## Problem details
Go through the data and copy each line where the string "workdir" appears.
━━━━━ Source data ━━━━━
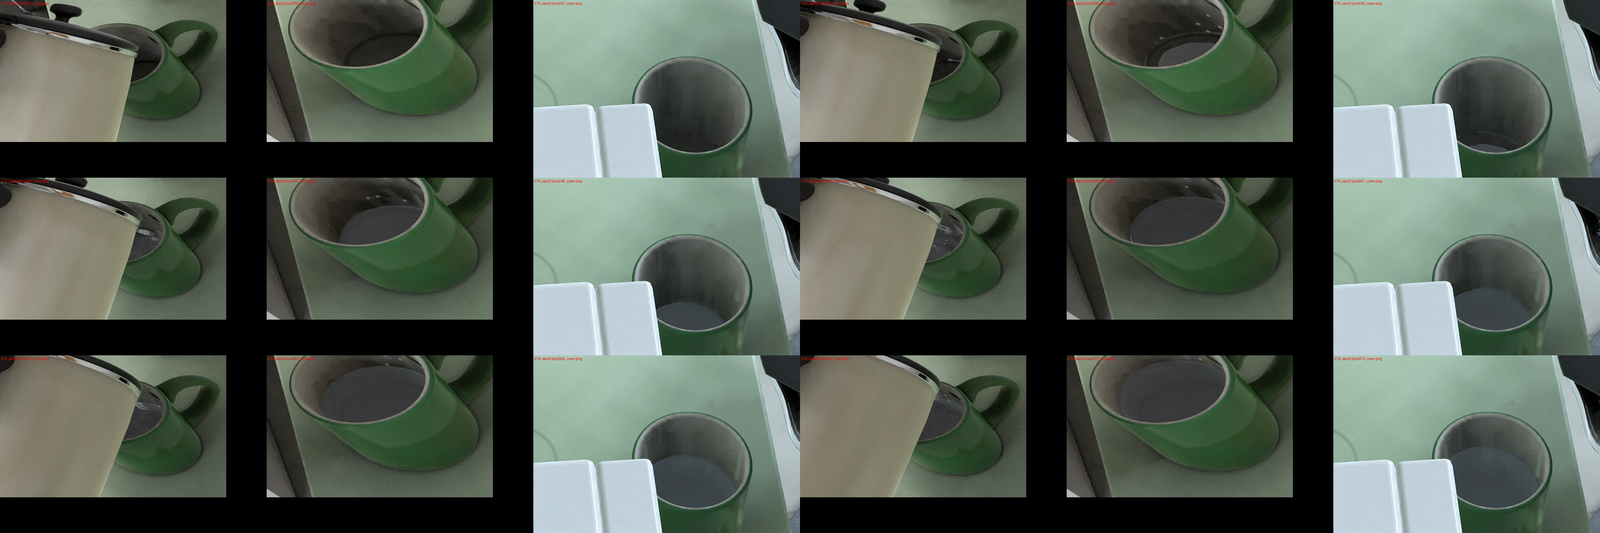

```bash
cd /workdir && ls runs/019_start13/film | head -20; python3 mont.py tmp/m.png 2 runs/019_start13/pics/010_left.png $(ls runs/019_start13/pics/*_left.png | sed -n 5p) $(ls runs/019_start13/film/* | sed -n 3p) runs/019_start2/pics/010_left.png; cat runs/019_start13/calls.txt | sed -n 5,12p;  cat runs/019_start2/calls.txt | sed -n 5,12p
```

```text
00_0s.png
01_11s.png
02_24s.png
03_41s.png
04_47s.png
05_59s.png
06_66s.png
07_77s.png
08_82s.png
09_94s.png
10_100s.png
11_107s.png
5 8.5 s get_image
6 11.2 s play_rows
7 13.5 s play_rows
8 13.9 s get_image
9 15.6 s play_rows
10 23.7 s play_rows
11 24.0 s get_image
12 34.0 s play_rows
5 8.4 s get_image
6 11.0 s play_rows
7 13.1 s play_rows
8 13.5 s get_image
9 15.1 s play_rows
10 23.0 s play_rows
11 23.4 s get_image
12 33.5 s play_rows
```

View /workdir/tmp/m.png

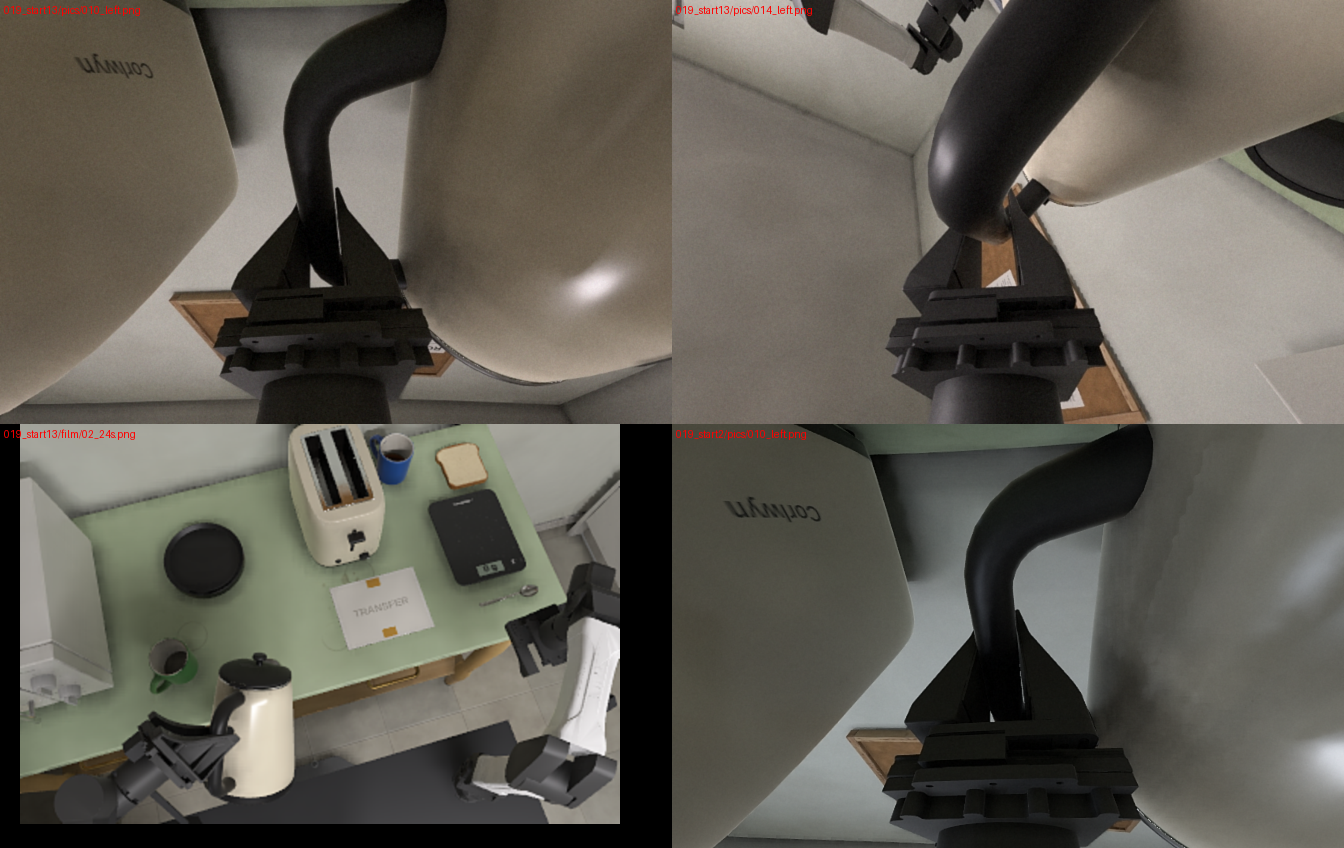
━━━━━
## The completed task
cd /workdir && ls runs/019_start13/film | head -20; python3 mont.py tmp/m.png 2 runs/019_start13/pics/010_left.png $(ls runs/019_start13/pics/*_left.png | sed -n 5p) $(ls runs/019_start13/film/* | sed -n 3p) runs/019_start2/pics/010_left.png; cat runs/019_start13/calls.txt | sed -n 5,12p;  cat runs/019_start2/calls.txt | sed -n 5,12p
View /workdir/tmp/m.png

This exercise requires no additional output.